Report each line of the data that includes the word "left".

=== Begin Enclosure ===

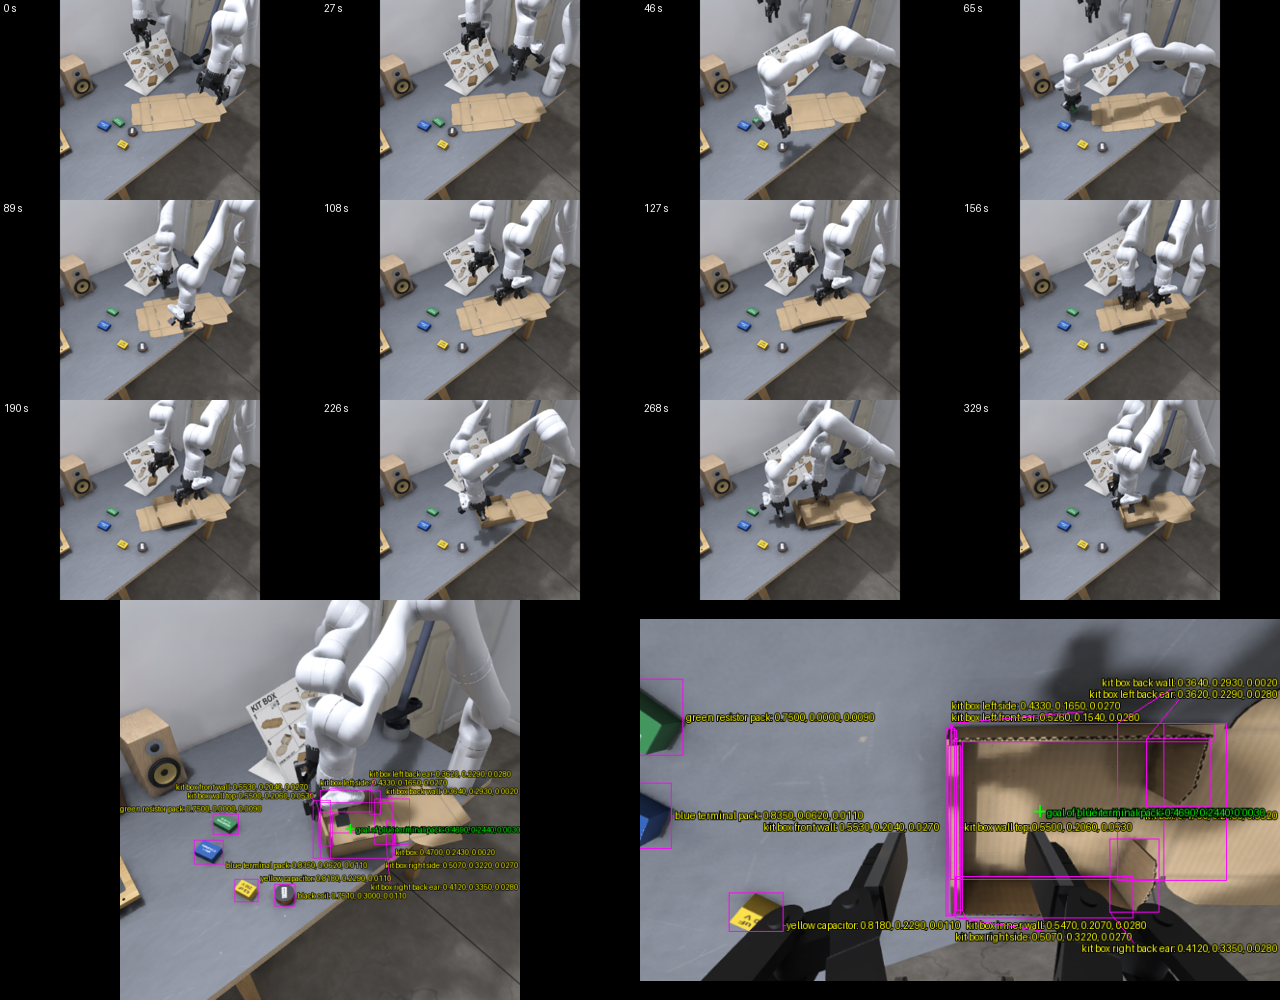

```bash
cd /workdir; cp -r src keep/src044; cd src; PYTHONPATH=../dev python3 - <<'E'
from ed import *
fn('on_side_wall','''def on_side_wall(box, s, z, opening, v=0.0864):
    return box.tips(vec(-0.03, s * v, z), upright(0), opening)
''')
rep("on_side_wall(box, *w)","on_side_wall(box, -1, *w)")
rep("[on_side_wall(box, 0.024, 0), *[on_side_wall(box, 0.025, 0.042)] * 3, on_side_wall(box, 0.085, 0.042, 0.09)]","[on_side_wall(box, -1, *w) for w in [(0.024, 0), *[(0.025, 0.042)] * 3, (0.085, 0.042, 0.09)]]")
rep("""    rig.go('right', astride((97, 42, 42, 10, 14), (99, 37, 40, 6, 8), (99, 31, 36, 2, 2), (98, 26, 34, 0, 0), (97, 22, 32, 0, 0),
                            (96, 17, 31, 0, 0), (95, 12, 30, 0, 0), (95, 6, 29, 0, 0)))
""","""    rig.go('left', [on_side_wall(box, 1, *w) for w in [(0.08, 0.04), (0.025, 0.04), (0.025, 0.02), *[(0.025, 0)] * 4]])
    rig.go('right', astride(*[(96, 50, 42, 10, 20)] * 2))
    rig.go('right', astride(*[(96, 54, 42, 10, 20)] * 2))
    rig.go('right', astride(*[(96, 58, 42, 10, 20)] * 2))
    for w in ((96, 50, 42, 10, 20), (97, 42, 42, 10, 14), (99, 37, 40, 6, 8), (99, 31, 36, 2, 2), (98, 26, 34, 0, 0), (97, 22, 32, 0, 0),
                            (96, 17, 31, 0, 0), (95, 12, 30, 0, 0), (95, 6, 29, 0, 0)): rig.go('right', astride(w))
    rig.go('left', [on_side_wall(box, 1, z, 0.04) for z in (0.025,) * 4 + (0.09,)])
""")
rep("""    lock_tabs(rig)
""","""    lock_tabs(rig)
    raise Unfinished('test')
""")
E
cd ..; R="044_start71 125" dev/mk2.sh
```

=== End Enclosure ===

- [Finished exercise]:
""","""    rig.go('left', [on_side_wall(box, 1, *w) for w in [(0.08, 0.04), (0.025, 0.04), (0.025, 0.02), *[(0.025, 0)] * 4]])
    rig.go('left', [on_side_wall(box, 1, z, 0.04) for z in (0.025,) * 4 + (0.09,)])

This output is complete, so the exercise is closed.